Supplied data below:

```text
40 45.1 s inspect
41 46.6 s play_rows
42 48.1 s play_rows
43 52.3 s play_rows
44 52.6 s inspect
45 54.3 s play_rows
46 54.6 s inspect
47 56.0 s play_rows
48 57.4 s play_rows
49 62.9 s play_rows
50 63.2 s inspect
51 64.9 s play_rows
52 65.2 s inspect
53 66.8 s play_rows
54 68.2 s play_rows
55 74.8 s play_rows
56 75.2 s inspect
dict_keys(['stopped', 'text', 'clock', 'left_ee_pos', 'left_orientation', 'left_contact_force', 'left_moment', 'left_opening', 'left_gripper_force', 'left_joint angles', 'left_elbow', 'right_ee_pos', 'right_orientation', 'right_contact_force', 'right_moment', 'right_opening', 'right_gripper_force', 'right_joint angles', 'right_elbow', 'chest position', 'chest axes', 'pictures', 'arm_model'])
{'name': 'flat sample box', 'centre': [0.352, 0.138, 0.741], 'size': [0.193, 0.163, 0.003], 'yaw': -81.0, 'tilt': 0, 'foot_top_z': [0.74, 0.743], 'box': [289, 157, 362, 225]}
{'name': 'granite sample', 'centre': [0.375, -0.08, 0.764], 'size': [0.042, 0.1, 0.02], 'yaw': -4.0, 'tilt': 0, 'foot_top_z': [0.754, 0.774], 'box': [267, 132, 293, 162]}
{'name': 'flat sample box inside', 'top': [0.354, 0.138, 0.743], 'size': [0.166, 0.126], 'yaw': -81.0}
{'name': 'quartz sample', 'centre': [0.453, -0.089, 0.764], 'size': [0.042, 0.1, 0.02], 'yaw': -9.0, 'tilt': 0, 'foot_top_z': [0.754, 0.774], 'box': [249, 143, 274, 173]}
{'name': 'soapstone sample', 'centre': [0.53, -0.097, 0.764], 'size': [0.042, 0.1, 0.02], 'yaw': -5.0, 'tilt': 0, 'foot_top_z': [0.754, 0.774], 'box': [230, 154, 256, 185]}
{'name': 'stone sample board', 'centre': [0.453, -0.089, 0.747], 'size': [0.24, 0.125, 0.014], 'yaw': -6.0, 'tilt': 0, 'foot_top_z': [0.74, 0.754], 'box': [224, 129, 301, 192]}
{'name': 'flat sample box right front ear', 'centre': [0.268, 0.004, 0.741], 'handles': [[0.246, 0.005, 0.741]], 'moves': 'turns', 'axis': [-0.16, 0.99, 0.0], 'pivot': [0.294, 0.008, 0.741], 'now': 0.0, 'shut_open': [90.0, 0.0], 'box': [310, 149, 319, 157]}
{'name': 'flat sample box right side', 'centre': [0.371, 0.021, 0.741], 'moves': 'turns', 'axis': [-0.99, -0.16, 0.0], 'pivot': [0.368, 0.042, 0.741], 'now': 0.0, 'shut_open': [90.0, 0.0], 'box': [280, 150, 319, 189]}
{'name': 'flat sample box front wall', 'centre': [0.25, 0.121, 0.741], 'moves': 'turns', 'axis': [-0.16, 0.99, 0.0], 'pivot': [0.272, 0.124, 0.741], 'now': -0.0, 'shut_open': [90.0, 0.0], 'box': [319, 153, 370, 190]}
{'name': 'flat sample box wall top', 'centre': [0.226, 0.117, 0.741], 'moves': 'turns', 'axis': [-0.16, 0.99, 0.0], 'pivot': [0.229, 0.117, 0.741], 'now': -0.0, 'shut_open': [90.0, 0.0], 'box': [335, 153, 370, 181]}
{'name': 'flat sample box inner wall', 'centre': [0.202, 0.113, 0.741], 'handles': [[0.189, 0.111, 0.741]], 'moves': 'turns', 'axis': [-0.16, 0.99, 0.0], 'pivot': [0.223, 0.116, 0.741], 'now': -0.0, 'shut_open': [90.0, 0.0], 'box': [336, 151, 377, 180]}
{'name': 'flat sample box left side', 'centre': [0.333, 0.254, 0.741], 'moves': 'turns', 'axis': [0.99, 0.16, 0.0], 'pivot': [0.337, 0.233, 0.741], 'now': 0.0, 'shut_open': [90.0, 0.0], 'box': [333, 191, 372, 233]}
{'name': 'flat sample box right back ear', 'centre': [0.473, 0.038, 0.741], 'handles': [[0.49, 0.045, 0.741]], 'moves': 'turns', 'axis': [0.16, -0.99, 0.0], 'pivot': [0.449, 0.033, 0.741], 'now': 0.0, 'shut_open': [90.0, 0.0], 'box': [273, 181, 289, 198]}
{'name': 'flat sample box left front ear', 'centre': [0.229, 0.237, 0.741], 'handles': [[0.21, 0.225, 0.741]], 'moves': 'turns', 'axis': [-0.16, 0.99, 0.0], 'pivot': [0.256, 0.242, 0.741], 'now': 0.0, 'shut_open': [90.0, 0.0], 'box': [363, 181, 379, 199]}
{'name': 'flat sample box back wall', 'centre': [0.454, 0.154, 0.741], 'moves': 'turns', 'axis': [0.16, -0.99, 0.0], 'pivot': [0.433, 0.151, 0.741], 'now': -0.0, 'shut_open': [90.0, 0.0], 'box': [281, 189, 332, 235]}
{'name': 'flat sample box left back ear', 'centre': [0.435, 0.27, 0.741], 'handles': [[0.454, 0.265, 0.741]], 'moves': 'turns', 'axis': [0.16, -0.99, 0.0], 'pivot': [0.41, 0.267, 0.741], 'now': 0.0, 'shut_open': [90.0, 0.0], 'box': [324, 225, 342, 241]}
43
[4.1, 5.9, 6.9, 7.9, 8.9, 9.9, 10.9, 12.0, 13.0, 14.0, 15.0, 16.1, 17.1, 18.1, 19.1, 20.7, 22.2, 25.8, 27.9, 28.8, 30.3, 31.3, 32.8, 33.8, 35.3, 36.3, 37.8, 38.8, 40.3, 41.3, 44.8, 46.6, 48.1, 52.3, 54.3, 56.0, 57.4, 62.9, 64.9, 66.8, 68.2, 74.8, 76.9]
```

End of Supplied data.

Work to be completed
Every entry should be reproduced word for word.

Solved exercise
```text
40 45.1 s inspect
41 46.6 s play_rows
42 48.1 s play_rows
43 52.3 s play_rows
44 52.6 s inspect
45 54.3 s play_rows
46 54.6 s inspect
47 56.0 s play_rows
48 57.4 s play_rows
49 62.9 s play_rows
50 63.2 s inspect
51 64.9 s play_rows
52 65.2 s inspect
53 66.8 s play_rows
54 68.2 s play_rows
55 74.8 s play_rows
56 75.2 s inspect
dict_keys(['stopped', 'text', 'clock', 'left_ee_pos', 'left_orientation', 'left_contact_force', 'left_moment', 'left_opening', 'left_gripper_force', 'left_joint angles', 'left_elbow', 'right_ee_pos', 'right_orientation', 'right_contact_force', 'right_moment', 'right_opening', 'right_gripper_force', 'right_joint angles', 'right_elbow', 'chest position', 'chest axes', 'pictures', 'arm_model'])
{'name': 'flat sample box', 'centre': [0.352, 0.138, 0.741], 'size': [0.193, 0.163, 0.003], 'yaw': -81.0, 'tilt': 0, 'foot_top_z': [0.74, 0.743], 'box': [289, 157, 362, 225]}
{'name': 'granite sample', 'centre': [0.375, -0.08, 0.764], 'size': [0.042, 0.1, 0.02], 'yaw': -4.0, 'tilt': 0, 'foot_top_z': [0.754, 0.774], 'box': [267, 132, 293, 162]}
{'name': 'flat sample box inside', 'top': [0.354, 0.138, 0.743], 'size': [0.166, 0.126], 'yaw': -81.0}
{'name': 'quartz sample', 'centre': [0.453, -0.089, 0.764], 'size': [0.042, 0.1, 0.02], 'yaw': -9.0, 'tilt': 0, 'foot_top_z': [0.754, 0.774], 'box': [249, 143, 274, 173]}
{'name': 'soapstone sample', 'centre': [0.53, -0.097, 0.764], 'size': [0.042, 0.1, 0.02], 'yaw': -5.0, 'tilt': 0, 'foot_top_z': [0.754, 0.774], 'box': [230, 154, 256, 185]}
{'name': 'stone sample board', 'centre': [0.453, -0.089, 0.747], 'size': [0.24, 0.125, 0.014], 'yaw': -6.0, 'tilt': 0, 'foot_top_z': [0.74, 0.754], 'box': [224, 129, 301, 192]}
{'name': 'flat sample box right front ear', 'centre': [0.268, 0.004, 0.741], 'handles': [[0.246, 0.005, 0.741]], 'moves': 'turns', 'axis': [-0.16, 0.99, 0.0], 'pivot': [0.294, 0.008, 0.741], 'now': 0.0, 'shut_open': [90.0, 0.0], 'box': [310, 149, 319, 157]}
{'name': 'flat sample box right side', 'centre': [0.371, 0.021, 0.741], 'moves': 'turns', 'axis': [-0.99, -0.16, 0.0], 'pivot': [0.368, 0.042, 0.741], 'now': 0.0, 'shut_open': [90.0, 0.0], 'box': [280, 150, 319, 189]}
{'name': 'flat sample box front wall', 'centre': [0.25, 0.121, 0.741], 'moves': 'turns', 'axis': [-0.16, 0.99, 0.0], 'pivot': [0.272, 0.124, 0.741], 'now': -0.0, 'shut_open': [90.0, 0.0], 'box': [319, 153, 370, 190]}
{'name': 'flat sample box wall top', 'centre': [0.226, 0.117, 0.741], 'moves': 'turns', 'axis': [-0.16, 0.99, 0.0], 'pivot': [0.229, 0.117, 0.741], 'now': -0.0, 'shut_open': [90.0, 0.0], 'box': [335, 153, 370, 181]}
{'name': 'flat sample box inner wall', 'centre': [0.202, 0.113, 0.741], 'handles': [[0.189, 0.111, 0.741]], 'moves': 'turns', 'axis': [-0.16, 0.99, 0.0], 'pivot': [0.223, 0.116, 0.741], 'now': -0.0, 'shut_open': [90.0, 0.0], 'box': [336, 151, 377, 180]}
{'name': 'flat sample box left side', 'centre': [0.333, 0.254, 0.741], 'moves': 'turns', 'axis': [0.99, 0.16, 0.0], 'pivot': [0.337, 0.233, 0.741], 'now': 0.0, 'shut_open': [90.0, 0.0], 'box': [333, 191, 372, 233]}
{'name': 'flat sample box right back ear', 'centre': [0.473, 0.038, 0.741], 'handles': [[0.49, 0.045, 0.741]], 'moves': 'turns', 'axis': [0.16, -0.99, 0.0], 'pivot': [0.449, 0.033, 0.741], 'now': 0.0, 'shut_open': [90.0, 0.0], 'box': [273, 181, 289, 198]}
{'name': 'flat sample box left front ear', 'centre': [0.229, 0.237, 0.741], 'handles': [[0.21, 0.225, 0.741]], 'moves': 'turns', 'axis': [-0.16, 0.99, 0.0], 'pivot': [0.256, 0.242, 0.741], 'now': 0.0, 'shut_open': [90.0, 0.0], 'box': [363, 181, 379, 199]}
{'name': 'flat sample box back wall', 'centre': [0.454, 0.154, 0.741], 'moves': 'turns', 'axis': [0.16, -0.99, 0.0], 'pivot': [0.433, 0.151, 0.741], 'now': -0.0, 'shut_open': [90.0, 0.0], 'box': [281, 189, 332, 235]}
{'name': 'flat sample box left back ear', 'centre': [0.435, 0.27, 0.741], 'handles': [[0.454, 0.265, 0.741]], 'moves': 'turns', 'axis': [0.16, -0.99, 0.0], 'pivot': [0.41, 0.267, 0.741], 'now': 0.0, 'shut_open': [90.0, 0.0], 'box': [324, 225, 342, 241]}
43
[4.1, 5.9, 6.9, 7.9, 8.9, 9.9, 10.9, 12.0, 13.0, 14.0, 15.0, 16.1, 17.1, 18.1, 19.1, 20.7, 22.2, 25.8, 27.9, 28.8, 30.3, 31.3, 32.8, 33.8, 35.3, 36.3, 37.8, 38.8, 40.3, 41.3, 44.8, 46.6, 48.1, 52.3, 54.3, 56.0, 57.4, 62.9, 64.9, 66.8, 68.2, 74.8, 76.9]
```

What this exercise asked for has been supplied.